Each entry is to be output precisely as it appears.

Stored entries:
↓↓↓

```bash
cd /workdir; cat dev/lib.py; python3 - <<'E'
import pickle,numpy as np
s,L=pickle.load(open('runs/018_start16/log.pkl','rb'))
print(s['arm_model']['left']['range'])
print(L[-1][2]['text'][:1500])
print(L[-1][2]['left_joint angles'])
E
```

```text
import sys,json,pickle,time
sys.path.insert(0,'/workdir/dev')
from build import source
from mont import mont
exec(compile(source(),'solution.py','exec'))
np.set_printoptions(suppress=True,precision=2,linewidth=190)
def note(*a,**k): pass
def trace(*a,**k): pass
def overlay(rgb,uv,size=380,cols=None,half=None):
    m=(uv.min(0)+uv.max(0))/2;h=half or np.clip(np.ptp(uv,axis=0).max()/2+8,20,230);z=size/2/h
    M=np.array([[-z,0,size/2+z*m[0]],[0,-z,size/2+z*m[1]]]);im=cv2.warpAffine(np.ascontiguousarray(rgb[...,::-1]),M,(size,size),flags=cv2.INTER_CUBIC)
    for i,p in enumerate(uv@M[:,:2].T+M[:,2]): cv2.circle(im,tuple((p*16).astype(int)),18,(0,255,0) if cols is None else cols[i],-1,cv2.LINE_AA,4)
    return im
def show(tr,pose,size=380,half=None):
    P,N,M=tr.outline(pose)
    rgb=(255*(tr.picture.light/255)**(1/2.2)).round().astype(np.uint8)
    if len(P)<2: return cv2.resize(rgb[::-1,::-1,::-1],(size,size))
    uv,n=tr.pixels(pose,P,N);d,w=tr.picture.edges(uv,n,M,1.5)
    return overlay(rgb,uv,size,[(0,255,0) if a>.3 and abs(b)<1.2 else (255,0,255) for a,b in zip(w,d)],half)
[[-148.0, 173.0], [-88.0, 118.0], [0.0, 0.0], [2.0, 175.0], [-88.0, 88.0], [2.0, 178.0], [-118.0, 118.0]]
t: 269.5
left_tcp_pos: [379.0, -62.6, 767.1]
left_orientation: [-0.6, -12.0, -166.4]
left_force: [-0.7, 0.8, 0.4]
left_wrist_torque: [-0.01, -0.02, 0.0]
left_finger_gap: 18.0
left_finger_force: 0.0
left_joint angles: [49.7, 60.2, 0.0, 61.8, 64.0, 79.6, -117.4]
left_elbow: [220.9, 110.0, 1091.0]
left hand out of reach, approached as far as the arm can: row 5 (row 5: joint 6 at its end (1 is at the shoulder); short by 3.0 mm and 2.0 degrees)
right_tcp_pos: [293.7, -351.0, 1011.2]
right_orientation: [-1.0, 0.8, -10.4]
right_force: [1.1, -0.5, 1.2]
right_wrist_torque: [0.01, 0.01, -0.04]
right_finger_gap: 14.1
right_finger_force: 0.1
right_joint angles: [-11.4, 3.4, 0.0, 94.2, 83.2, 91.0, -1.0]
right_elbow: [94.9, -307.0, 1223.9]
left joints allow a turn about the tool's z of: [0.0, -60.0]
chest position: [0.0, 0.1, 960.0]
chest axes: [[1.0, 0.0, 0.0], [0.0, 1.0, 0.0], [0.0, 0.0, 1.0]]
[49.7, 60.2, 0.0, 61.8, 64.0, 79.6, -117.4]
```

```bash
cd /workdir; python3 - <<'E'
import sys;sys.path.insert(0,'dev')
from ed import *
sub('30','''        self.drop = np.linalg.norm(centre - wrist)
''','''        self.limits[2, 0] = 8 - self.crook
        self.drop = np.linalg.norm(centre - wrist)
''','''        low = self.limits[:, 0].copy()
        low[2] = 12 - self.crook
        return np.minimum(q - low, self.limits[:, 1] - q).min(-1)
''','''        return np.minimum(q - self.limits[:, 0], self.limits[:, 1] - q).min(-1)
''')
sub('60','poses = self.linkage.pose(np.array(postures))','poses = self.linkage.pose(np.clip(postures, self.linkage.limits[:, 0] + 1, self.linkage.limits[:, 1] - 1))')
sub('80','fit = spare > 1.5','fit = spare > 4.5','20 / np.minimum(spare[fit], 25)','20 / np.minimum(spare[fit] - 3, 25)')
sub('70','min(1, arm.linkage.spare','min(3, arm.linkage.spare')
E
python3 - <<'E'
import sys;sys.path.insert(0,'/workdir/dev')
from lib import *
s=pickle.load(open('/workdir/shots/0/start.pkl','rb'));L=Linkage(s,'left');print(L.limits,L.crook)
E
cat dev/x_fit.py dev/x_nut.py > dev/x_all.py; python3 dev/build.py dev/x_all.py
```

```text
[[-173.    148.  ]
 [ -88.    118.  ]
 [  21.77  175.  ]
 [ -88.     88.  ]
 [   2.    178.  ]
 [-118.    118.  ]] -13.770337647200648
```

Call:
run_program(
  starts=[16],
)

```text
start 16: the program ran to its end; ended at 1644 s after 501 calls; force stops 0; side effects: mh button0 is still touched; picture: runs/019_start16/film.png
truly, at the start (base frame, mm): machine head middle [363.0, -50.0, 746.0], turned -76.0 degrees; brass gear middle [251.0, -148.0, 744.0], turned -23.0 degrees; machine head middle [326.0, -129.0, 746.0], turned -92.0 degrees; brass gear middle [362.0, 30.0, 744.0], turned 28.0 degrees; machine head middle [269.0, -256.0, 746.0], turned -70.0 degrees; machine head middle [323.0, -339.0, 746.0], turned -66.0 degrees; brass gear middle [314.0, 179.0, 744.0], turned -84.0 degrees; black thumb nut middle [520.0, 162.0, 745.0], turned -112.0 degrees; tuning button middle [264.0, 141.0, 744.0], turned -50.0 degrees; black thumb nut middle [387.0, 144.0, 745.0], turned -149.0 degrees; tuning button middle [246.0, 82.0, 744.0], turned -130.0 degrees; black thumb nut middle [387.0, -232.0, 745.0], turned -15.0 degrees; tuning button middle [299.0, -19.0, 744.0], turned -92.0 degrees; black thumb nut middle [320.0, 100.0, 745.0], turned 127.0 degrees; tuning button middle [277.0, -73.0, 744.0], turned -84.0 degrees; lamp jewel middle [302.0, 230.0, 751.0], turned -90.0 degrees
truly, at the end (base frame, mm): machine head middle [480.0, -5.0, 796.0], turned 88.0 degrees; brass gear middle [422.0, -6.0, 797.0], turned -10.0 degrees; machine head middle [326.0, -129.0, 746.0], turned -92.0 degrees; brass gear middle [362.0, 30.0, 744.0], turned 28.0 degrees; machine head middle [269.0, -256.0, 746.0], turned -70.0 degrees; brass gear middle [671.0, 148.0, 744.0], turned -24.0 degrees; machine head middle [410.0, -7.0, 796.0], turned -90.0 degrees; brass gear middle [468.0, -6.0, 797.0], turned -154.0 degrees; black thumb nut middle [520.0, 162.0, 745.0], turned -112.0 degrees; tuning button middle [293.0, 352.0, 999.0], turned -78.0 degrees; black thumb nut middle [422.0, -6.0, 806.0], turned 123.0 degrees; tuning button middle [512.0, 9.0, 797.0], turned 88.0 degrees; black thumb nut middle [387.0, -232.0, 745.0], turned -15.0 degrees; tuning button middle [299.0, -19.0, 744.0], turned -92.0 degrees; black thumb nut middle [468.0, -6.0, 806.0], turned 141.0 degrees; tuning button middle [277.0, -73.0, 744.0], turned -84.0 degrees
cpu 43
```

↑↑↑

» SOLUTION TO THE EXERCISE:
```bash
cd /workdir; cat dev/lib.py; python3 - <<'E'
import pickle,numpy as np
s,L=pickle.load(open('runs/018_start16/log.pkl','rb'))
print(s['arm_model']['left']['range'])
print(L[-1][2]['text'][:1500])
print(L[-1][2]['left_joint angles'])
E
```

```text
import sys,json,pickle,time
sys.path.insert(0,'/workdir/dev')
from build import source
from mont import mont
exec(compile(source(),'solution.py','exec'))
np.set_printoptions(suppress=True,precision=2,linewidth=190)
def note(*a,**k): pass
def trace(*a,**k): pass
def overlay(rgb,uv,size=380,cols=None,half=None):
    m=(uv.min(0)+uv.max(0))/2;h=half or np.clip(np.ptp(uv,axis=0).max()/2+8,20,230);z=size/2/h
    M=np.array([[-z,0,size/2+z*m[0]],[0,-z,size/2+z*m[1]]]);im=cv2.warpAffine(np.ascontiguousarray(rgb[...,::-1]),M,(size,size),flags=cv2.INTER_CUBIC)
    for i,p in enumerate(uv@M[:,:2].T+M[:,2]): cv2.circle(im,tuple((p*16).astype(int)),18,(0,255,0) if cols is None else cols[i],-1,cv2.LINE_AA,4)
    return im
def show(tr,pose,size=380,half=None):
    P,N,M=tr.outline(pose)
    rgb=(255*(tr.picture.light/255)**(1/2.2)).round().astype(np.uint8)
    if len(P)<2: return cv2.resize(rgb[::-1,::-1,::-1],(size,size))
    uv,n=tr.pixels(pose,P,N);d,w=tr.picture.edges(uv,n,M,1.5)
    return overlay(rgb,uv,size,[(0,255,0) if a>.3 and abs(b)<1.2 else (255,0,255) for a,b in zip(w,d)],half)
[[-148.0, 173.0], [-88.0, 118.0], [0.0, 0.0], [2.0, 175.0], [-88.0, 88.0], [2.0, 178.0], [-118.0, 118.0]]
t: 269.5
left_tcp_pos: [379.0, -62.6, 767.1]
left_orientation: [-0.6, -12.0, -166.4]
left_force: [-0.7, 0.8, 0.4]
left_wrist_torque: [-0.01, -0.02, 0.0]
left_finger_gap: 18.0
left_finger_force: 0.0
left_joint angles: [49.7, 60.2, 0.0, 61.8, 64.0, 79.6, -117.4]
left_elbow: [220.9, 110.0, 1091.0]
left hand out of reach, approached as far as the arm can: row 5 (row 5: joint 6 at its end (1 is at the shoulder); short by 3.0 mm and 2.0 degrees)
right_tcp_pos: [293.7, -351.0, 1011.2]
right_orientation: [-1.0, 0.8, -10.4]
right_force: [1.1, -0.5, 1.2]
right_wrist_torque: [0.01, 0.01, -0.04]
right_finger_gap: 14.1
right_finger_force: 0.1
right_joint angles: [-11.4, 3.4, 0.0, 94.2, 83.2, 91.0, -1.0]
right_elbow: [94.9, -307.0, 1223.9]
left joints allow a turn about the tool's z of: [0.0, -60.0]
chest position: [0.0, 0.1, 960.0]
chest axes: [[1.0, 0.0, 0.0], [0.0, 1.0, 0.0], [0.0, 0.0, 1.0]]
[49.7, 60.2, 0.0, 61.8, 64.0, 79.6, -117.4]
```

```bash
cd /workdir; python3 - <<'E'
import sys;sys.path.insert(0,'dev')
from ed import *
sub('30','''        self.drop = np.linalg.norm(centre - wrist)
''','''        self.limits[2, 0] = 8 - self.crook
        self.drop = np.linalg.norm(centre - wrist)
''','''        low = self.limits[:, 0].copy()
        low[2] = 12 - self.crook
        return np.minimum(q - low, self.limits[:, 1] - q).min(-1)
''','''        return np.minimum(q - self.limits[:, 0], self.limits[:, 1] - q).min(-1)
''')
sub('60','poses = self.linkage.pose(np.array(postures))','poses = self.linkage.pose(np.clip(postures, self.linkage.limits[:, 0] + 1, self.linkage.limits[:, 1] - 1))')
sub('80','fit = spare > 1.5','fit = spare > 4.5','20 / np.minimum(spare[fit], 25)','20 / np.minimum(spare[fit] - 3, 25)')
sub('70','min(1, arm.linkage.spare','min(3, arm.linkage.spare')
E
python3 - <<'E'
import sys;sys.path.insert(0,'/workdir/dev')
from lib import *
s=pickle.load(open('/workdir/shots/0/start.pkl','rb'));L=Linkage(s,'left');print(L.limits,L.crook)
E
cat dev/x_fit.py dev/x_nut.py > dev/x_all.py; python3 dev/build.py dev/x_all.py
```

```text
[[-173.    148.  ]
 [ -88.    118.  ]
 [  21.77  175.  ]
 [ -88.     88.  ]
 [   2.    178.  ]
 [-118.    118.  ]] -13.770337647200648
```

Call:
run_program(
  starts=[16],
)

```text
start 16: the program ran to its end; ended at 1644 s after 501 calls; force stops 0; side effects: mh button0 is still touched; picture: runs/019_start16/film.png
truly, at the start (base frame, mm): machine head middle [363.0, -50.0, 746.0], turned -76.0 degrees; brass gear middle [251.0, -148.0, 744.0], turned -23.0 degrees; machine head middle [326.0, -129.0, 746.0], turned -92.0 degrees; brass gear middle [362.0, 30.0, 744.0], turned 28.0 degrees; machine head middle [269.0, -256.0, 746.0], turned -70.0 degrees; machine head middle [323.0, -339.0, 746.0], turned -66.0 degrees; brass gear middle [314.0, 179.0, 744.0], turned -84.0 degrees; black thumb nut middle [520.0, 162.0, 745.0], turned -112.0 degrees; tuning button middle [264.0, 141.0, 744.0], turned -50.0 degrees; black thumb nut middle [387.0, 144.0, 745.0], turned -149.0 degrees; tuning button middle [246.0, 82.0, 744.0], turned -130.0 degrees; black thumb nut middle [387.0, -232.0, 745.0], turned -15.0 degrees; tuning button middle [299.0, -19.0, 744.0], turned -92.0 degrees; black thumb nut middle [320.0, 100.0, 745.0], turned 127.0 degrees; tuning button middle [277.0, -73.0, 744.0], turned -84.0 degrees; lamp jewel middle [302.0, 230.0, 751.0], turned -90.0 degrees
truly, at the end (base frame, mm): machine head middle [480.0, -5.0, 796.0], turned 88.0 degrees; brass gear middle [422.0, -6.0, 797.0], turned -10.0 degrees; machine head middle [326.0, -129.0, 746.0], turned -92.0 degrees; brass gear middle [362.0, 30.0, 744.0], turned 28.0 degrees; machine head middle [269.0, -256.0, 746.0], turned -70.0 degrees; brass gear middle [671.0, 148.0, 744.0], turned -24.0 degrees; machine head middle [410.0, -7.0, 796.0], turned -90.0 degrees; brass gear middle [468.0, -6.0, 797.0], turned -154.0 degrees; black thumb nut middle [520.0, 162.0, 745.0], turned -112.0 degrees; tuning button middle [293.0, 352.0, 999.0], turned -78.0 degrees; black thumb nut middle [422.0, -6.0, 806.0], turned 123.0 degrees; tuning button middle [512.0, 9.0, 797.0], turned 88.0 degrees; black thumb nut middle [387.0, -232.0, 745.0], turned -15.0 degrees; tuning button middle [299.0, -19.0, 744.0], turned -92.0 degrees; black thumb nut middle [468.0, -6.0, 806.0], turned 141.0 degrees; tuning button middle [277.0, -73.0, 744.0], turned -84.0 degrees
cpu 43
```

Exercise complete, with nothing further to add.